Yordano Ventura (22 years old) was signed by the Royals as an 18-year-old in 2009 from the Dominican Republic. Usually the top prospects in the DR get signed a couple years earlier than that, but I'm guessing his size had a lot to with his late signing. Ventura is only 5'11", very short for a right-handed pitcher, and usually those pitchers are thrown into the bullpen. But Ventura's stuff has improved to the point where he may be able to stick in a major-league rotation. Ventura has a fastball that sits in the mid-upper 90s, and at times has been clocked above 100 mph. His main secondary pitch is his curve, and he has changeup that's not as polished.

As I read through the various scouting reports and information, the more Ventura sounds like Kansas City's version of Danny Salazar (minus the Tommy John surgery). Like Salazar, Ventura is a pitcher with a slight build but fantastic stuff, and like Salazar, Ventura is essentially a two-pitch pitcher right now. But he has the stuff to get away with that for now, and if he can become that true three-pitch pitcher, the sky's the limit for him.

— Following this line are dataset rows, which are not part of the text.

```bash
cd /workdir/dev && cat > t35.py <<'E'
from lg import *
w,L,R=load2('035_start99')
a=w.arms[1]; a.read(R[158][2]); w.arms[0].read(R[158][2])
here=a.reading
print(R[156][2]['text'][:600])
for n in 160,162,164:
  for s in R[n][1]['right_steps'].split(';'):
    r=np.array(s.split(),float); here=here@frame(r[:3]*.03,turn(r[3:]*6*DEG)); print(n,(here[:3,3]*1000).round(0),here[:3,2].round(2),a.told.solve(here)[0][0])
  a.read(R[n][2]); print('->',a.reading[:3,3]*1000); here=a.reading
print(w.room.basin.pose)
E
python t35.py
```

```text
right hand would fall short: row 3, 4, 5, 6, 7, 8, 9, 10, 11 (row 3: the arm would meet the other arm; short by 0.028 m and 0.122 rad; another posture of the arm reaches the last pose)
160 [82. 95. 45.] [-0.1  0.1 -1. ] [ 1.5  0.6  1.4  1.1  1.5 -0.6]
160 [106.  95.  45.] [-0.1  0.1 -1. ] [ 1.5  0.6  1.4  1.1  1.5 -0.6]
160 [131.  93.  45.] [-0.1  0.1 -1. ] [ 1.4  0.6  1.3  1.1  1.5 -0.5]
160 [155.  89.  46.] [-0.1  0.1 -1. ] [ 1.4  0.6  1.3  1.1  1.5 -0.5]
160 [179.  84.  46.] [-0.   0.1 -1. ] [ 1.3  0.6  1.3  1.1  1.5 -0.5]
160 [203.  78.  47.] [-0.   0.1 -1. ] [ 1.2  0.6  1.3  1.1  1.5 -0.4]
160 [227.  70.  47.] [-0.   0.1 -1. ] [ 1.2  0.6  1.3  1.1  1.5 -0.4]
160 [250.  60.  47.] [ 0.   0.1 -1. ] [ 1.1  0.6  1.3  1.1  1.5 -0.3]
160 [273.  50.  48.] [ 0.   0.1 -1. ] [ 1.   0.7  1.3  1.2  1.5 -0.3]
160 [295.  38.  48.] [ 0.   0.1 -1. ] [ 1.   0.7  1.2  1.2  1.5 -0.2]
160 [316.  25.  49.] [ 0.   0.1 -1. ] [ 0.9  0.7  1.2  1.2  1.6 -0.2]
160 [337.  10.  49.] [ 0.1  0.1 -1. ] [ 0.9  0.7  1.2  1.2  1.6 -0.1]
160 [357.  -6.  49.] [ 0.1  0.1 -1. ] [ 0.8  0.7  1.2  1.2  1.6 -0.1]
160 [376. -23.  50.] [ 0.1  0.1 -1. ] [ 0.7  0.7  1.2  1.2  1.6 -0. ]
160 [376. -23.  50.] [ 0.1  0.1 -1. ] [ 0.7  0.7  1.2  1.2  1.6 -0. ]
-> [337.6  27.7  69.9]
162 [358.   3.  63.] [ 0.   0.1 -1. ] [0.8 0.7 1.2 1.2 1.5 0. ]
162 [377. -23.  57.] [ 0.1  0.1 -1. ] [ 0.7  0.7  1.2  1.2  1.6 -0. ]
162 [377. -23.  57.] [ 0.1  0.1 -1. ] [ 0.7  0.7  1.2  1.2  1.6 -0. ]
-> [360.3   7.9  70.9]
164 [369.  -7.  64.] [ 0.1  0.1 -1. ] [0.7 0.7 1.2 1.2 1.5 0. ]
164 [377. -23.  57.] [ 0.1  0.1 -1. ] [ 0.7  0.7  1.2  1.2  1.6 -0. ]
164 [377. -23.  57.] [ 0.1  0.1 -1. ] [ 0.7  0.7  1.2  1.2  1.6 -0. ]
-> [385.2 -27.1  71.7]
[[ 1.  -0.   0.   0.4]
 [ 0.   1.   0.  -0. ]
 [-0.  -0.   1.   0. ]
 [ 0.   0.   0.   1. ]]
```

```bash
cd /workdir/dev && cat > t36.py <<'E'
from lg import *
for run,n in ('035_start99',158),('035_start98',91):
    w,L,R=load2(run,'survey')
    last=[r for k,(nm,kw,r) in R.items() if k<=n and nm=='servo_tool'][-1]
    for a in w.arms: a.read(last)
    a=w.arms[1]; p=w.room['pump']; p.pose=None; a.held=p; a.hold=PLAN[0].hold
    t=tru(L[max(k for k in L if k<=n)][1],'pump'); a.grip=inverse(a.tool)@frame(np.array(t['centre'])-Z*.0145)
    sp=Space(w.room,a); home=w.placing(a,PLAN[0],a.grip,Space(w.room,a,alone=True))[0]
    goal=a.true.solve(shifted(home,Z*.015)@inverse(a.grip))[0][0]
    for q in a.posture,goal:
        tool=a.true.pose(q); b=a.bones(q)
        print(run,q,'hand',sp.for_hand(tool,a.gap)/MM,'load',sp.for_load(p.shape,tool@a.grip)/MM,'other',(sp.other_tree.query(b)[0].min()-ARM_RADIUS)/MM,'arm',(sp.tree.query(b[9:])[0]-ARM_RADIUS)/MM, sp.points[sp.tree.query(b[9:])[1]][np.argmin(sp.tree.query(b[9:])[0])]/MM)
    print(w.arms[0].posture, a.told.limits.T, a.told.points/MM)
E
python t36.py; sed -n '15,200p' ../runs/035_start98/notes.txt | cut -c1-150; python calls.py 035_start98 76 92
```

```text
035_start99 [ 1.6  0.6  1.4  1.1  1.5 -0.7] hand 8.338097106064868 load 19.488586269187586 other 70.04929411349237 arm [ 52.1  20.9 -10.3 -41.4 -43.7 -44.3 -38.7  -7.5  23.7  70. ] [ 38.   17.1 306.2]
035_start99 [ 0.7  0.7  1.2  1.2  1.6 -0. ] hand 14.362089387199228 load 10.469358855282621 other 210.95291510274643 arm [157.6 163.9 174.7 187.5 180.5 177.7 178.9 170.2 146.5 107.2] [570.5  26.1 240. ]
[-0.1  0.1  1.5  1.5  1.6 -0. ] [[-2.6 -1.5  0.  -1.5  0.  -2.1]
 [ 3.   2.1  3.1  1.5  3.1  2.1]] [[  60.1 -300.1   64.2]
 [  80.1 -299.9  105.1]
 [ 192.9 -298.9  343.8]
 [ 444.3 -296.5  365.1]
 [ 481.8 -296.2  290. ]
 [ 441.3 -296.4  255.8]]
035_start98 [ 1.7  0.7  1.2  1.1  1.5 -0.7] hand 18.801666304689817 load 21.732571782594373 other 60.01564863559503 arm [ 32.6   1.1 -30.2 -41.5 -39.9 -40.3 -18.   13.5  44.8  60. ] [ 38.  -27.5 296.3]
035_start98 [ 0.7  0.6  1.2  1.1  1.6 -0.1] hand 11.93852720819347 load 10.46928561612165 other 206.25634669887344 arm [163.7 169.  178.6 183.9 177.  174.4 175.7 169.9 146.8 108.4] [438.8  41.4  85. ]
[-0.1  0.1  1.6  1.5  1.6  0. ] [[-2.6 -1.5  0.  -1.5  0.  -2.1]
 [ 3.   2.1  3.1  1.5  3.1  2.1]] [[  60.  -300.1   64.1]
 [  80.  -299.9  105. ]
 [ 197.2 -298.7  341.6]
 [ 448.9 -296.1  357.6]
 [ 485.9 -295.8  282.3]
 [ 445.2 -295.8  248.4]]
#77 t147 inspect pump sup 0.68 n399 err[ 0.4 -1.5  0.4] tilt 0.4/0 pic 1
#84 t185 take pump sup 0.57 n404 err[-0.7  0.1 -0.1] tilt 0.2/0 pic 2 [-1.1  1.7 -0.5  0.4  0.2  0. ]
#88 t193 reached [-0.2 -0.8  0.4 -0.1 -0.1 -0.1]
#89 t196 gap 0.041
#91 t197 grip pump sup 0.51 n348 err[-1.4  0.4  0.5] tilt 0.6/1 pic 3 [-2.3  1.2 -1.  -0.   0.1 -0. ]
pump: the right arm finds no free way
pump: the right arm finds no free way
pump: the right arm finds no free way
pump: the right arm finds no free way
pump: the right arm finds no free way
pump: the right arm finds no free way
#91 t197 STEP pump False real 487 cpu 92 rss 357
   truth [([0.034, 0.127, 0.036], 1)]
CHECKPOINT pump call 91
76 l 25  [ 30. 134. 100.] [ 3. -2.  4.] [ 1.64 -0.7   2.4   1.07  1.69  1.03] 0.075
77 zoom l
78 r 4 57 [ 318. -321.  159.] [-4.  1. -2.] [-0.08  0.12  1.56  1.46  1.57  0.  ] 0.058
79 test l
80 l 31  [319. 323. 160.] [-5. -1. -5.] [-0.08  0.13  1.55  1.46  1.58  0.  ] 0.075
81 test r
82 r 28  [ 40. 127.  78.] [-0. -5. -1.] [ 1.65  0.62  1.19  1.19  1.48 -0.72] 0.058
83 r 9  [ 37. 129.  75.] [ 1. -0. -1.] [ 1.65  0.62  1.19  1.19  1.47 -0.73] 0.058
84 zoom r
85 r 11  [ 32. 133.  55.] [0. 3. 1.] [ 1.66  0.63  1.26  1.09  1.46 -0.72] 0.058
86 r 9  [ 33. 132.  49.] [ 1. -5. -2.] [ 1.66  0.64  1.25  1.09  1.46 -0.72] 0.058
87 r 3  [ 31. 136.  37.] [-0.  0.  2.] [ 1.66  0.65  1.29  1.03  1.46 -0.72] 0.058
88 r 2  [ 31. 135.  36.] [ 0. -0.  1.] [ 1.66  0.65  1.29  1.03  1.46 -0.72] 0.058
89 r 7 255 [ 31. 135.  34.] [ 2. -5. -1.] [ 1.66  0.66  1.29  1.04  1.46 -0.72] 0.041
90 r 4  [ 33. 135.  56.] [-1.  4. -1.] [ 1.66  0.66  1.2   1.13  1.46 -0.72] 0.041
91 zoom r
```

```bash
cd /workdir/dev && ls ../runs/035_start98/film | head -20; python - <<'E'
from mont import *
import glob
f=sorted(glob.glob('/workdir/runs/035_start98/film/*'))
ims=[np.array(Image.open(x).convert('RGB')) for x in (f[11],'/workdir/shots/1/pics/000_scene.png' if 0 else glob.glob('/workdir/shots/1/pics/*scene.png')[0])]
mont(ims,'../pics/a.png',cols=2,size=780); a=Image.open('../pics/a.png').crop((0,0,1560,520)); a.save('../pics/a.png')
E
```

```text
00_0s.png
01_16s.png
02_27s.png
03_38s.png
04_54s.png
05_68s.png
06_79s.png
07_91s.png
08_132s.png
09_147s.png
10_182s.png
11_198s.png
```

Ventura didn't dominate AAA like Salazar did, at times struggling with command, which shows in the walk/hit rates. His AAA ratios: 9.4 H/9, 9.5 SO/9, 3.9 BB/9. I'd expect the Indians to try to make Ventura get in the strike zone tonight, and in their first at-bats try to see as many pitches as possible. When a club hasn't seen a pitcher before, the advantage is very much with the pitcher, as recently shown when they were dominated by Minnesota's Andrew Albers. Ventura is a much different pitcher than Albers of course, but the principle still applies.

The minor-league game logs say that Ventura hasn't pitched since August 29th, but that has to be incorrect, as Omaha just won the PCL championship a couple of days ago. The Duffy story above mentions that he last pitched on Wednesday, and he pitched well, going 6 innings and allowing just one run on three hits. So the Indians will have their work cut out for him, assuming Ventura doesn't get any debut jitters.